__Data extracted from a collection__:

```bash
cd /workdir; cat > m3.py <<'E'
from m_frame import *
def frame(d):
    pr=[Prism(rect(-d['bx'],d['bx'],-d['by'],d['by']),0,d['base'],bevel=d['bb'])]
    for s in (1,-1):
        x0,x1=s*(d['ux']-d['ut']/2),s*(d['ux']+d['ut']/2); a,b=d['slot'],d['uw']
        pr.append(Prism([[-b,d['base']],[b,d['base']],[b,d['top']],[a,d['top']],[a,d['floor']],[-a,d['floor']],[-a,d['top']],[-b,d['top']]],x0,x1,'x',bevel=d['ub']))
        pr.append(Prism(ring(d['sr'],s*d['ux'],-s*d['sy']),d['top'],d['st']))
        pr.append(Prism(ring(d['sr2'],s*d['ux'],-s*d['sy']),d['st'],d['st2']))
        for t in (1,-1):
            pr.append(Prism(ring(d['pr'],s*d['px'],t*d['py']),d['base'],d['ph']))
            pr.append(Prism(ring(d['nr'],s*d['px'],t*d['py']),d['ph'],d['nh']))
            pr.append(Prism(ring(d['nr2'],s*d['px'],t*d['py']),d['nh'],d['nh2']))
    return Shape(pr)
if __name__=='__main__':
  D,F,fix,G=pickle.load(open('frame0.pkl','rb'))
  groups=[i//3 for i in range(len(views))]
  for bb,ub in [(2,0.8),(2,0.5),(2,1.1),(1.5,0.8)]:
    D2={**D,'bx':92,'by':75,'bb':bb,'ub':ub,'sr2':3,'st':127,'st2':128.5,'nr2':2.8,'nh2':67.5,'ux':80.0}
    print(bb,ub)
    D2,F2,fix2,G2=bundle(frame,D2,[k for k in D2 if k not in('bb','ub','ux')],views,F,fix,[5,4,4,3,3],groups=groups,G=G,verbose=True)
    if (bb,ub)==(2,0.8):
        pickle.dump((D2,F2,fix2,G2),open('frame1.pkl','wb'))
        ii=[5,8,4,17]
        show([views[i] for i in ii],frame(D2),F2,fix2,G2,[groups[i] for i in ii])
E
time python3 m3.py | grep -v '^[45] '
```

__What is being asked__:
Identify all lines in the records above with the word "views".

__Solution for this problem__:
  groups=[i//3 for i in range(len(views))]
    D2,F2,fix2,G2=bundle(frame,D2,[k for k in D2 if k not in('bb','ub','ux')],views,F,fix,[5,4,4,3,3],groups=groups,G=G,verbose=True)
        show([views[i] for i in ii],frame(D2),F2,fix2,G2,[groups[i] for i in ii])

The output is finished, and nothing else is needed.